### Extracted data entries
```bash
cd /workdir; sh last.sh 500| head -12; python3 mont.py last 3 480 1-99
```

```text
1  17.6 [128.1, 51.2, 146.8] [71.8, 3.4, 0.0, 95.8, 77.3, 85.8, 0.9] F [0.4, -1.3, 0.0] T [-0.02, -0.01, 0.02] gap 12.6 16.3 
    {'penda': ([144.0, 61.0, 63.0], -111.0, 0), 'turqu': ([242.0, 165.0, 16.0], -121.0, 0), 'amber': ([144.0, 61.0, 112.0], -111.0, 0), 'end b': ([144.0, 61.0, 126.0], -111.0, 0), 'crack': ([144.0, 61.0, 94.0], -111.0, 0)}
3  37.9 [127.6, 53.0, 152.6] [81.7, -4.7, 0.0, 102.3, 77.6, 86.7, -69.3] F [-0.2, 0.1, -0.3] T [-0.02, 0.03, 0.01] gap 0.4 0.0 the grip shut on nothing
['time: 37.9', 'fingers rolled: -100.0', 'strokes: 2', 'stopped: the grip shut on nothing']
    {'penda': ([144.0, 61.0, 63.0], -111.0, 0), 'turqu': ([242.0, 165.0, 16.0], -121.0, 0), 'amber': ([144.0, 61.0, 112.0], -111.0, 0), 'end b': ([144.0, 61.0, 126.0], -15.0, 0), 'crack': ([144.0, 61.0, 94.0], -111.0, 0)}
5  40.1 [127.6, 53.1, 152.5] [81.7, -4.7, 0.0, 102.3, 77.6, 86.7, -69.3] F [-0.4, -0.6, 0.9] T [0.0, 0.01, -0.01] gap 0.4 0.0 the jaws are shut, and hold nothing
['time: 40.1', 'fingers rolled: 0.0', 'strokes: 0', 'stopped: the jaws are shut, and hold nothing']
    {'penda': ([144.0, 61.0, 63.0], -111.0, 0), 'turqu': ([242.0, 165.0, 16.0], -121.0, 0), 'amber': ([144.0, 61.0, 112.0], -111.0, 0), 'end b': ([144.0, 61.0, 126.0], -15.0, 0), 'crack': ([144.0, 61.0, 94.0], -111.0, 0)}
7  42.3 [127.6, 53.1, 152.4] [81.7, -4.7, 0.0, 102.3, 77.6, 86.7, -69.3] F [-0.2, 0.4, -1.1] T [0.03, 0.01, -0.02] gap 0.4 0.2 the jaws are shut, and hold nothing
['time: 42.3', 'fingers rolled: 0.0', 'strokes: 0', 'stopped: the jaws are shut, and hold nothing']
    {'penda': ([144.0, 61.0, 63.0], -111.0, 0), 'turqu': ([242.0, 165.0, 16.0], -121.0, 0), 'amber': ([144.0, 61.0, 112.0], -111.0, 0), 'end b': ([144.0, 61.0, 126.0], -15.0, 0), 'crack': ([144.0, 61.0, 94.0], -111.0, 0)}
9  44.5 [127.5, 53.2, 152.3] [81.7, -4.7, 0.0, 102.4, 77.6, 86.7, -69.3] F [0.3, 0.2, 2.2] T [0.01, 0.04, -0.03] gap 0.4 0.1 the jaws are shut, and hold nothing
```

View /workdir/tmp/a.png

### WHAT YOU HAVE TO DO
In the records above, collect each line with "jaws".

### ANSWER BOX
5  40.1 [127.6, 53.1, 152.5] [81.7, -4.7, 0.0, 102.3, 77.6, 86.7, -69.3] F [-0.4, -0.6, 0.9] T [0.0, 0.01, -0.01] gap 0.4 0.0 the jaws are shut, and hold nothing
['time: 40.1', 'fingers rolled: 0.0', 'strokes: 0', 'stopped: the jaws are shut, and hold nothing']
7  42.3 [127.6, 53.1, 152.4] [81.7, -4.7, 0.0, 102.3, 77.6, 86.7, -69.3] F [-0.2, 0.4, -1.1] T [0.03, 0.01, -0.02] gap 0.4 0.2 the jaws are shut, and hold nothing
['time: 42.3', 'fingers rolled: 0.0', 'strokes: 0', 'stopped: the jaws are shut, and hold nothing']
9  44.5 [127.5, 53.2, 152.3] [81.7, -4.7, 0.0, 102.4, 77.6, 86.7, -69.3] F [0.3, 0.2, 2.2] T [0.01, 0.04, -0.03] gap 0.4 0.1 the jaws are shut, and hold nothing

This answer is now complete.